"Um Dia": das páginas para as telas



Ainda que seja uma comparação de itens totalmente distintos, analisados de forma diferente, sempre ouvimos que o livro é melhor com o filme. Porém, isso não significa que o longa cinematográfico seja horrível. Nem sempre, pelo menos. 
Normalmente, os livros ganham uma nova roupagem quando adaptados às telonas, inclusive uma bem diferente, sendo literal mas nem sempre fiel ao original, e por isso o filme não agrada a todos. Até porque quem faz o roteiro da película não é o autor do livro. Aliás, algo raro de se acontecer.
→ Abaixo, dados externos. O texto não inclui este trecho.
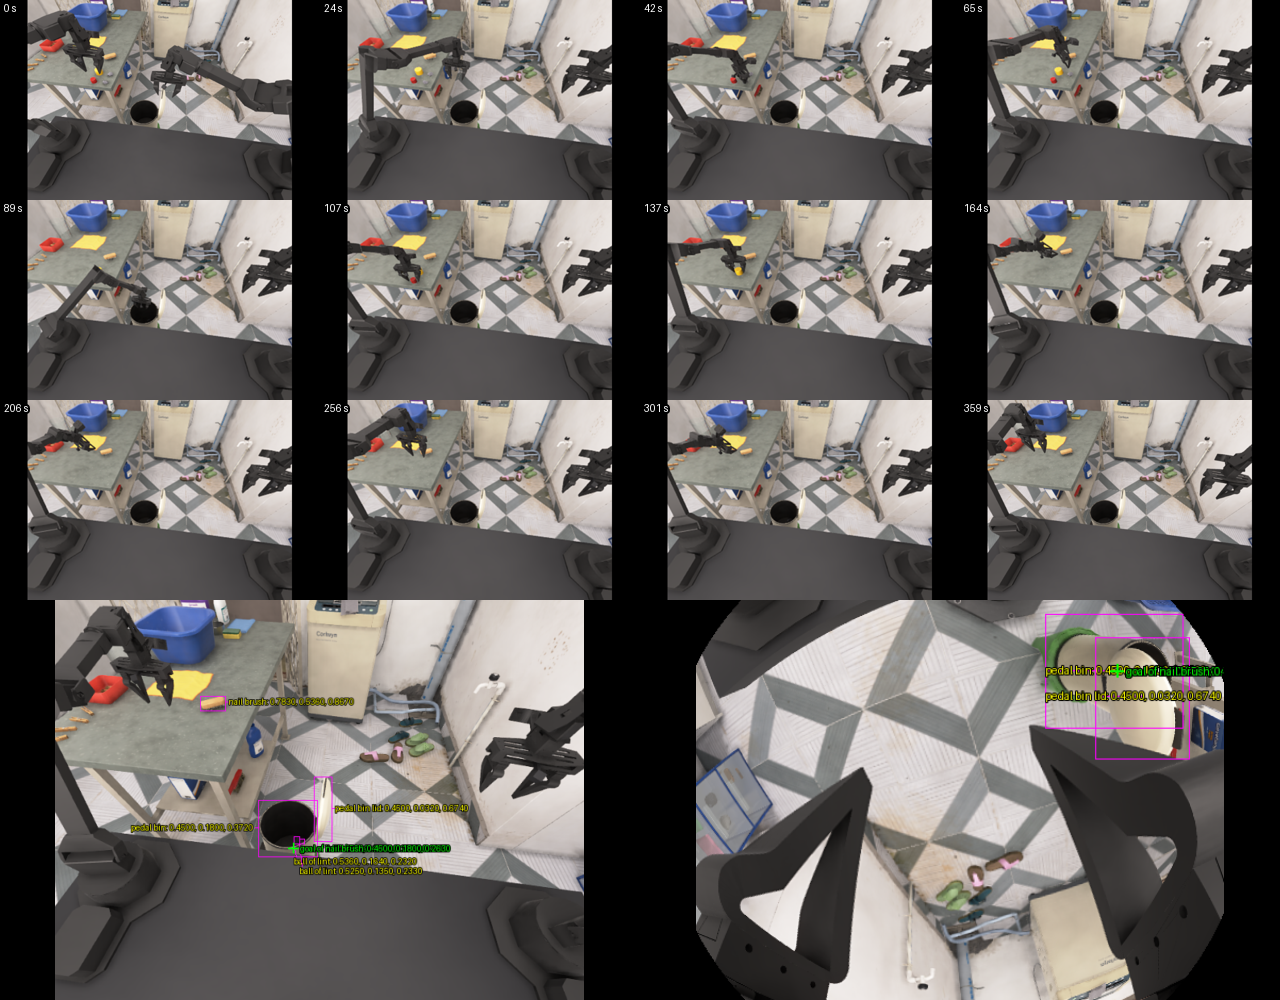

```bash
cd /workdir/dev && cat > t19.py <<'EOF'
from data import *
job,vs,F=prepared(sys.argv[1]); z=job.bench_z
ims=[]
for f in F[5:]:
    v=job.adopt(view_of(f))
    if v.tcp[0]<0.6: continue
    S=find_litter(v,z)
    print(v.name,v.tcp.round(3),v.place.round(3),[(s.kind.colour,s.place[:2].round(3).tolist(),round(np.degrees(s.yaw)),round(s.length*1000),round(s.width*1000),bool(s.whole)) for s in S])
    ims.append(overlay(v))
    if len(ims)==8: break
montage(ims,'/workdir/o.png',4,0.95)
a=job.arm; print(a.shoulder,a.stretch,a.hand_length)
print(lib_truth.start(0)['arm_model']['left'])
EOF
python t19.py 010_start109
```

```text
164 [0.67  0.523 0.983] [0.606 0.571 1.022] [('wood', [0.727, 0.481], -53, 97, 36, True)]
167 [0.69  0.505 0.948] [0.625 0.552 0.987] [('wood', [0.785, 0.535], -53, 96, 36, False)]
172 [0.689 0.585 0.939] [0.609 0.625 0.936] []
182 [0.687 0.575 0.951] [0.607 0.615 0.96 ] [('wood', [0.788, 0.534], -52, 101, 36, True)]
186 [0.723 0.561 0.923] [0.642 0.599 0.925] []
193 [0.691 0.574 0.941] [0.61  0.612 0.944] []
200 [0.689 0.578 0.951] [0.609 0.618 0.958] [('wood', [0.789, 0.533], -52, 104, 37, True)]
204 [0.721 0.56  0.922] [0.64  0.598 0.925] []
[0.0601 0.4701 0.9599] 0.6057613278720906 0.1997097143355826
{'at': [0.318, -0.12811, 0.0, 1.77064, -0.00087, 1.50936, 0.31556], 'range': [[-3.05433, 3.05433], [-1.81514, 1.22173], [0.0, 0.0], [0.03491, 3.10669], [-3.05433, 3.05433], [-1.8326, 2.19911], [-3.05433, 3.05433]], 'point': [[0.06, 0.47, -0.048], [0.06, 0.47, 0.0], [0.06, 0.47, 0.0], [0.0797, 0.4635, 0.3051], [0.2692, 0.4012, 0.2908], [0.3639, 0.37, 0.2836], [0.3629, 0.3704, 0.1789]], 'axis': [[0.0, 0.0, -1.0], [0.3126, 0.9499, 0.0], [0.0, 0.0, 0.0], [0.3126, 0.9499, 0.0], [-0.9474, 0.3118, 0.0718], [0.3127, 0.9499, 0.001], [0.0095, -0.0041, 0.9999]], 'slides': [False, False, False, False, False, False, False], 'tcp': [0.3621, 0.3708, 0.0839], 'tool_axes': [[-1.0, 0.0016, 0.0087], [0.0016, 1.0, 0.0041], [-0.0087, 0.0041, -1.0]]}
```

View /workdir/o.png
Entretanto, uma das obras literárias que recentemente foi adaptada aos cinemas e teve o próprio autor como roteirista foi o livro “Um Dia”, de David Nicholls. Tal fato concedeu ao filme uma maior lealdade ao original e contribuiu para o sucesso do longa, que fez parte do Festival do Rio e estreou oficialmente semana passada aqui no Brasil. “Um Dia” conta a história de duas pessoas ao longo de vinte anos, Emma e Dexter, amigos que ainda não perceberam o amor.
Mas o mais interessante é o formato do enredo: cada capítulo do livro e do filme são relatos da vida e do relacionamento dos dois personagens, narrados ano a ano, em todos os dias 15 de julho, dia de St. Swithin na Inglaterra e também aniversário da data que o casal se conheceu. É o diferencial dessa história emocionante, uma maneira de inovar um assunto já passado.
Ainda assim, o que não se pôde utilizar do pensamento das personagens durante o roteiro, pôde ser transmitido pelas expressões dos atores Anne Hathaway e Jim Sturgess, que fizeram um ótimo trabalho e mostraram uma química invejável frente às câmeras, traduzindo exatamente os sentimentos frustrados das personagens, o amor que surge quieto ao longo dos anos, a cumplicidade de dois amigos e as alegrias e decepções frente aos altos e baixos da vida.
O enredo é digno dos melhores roteiros de cinema, sendo considerado um clássico moderno, já que mescla romance e realismo, não sendo uma narração sobre amor, mas sim sobre o tempo. É uma história tocante e angustiante com a qual em algum momento nos identificamos.
Resta saber se os fãs da obra literária também gostaram do filme. Devemos lembrar que não deve ser igual para ser bom, deve ser semelhante ao livro e captar a essência das páginas nas grandes telas.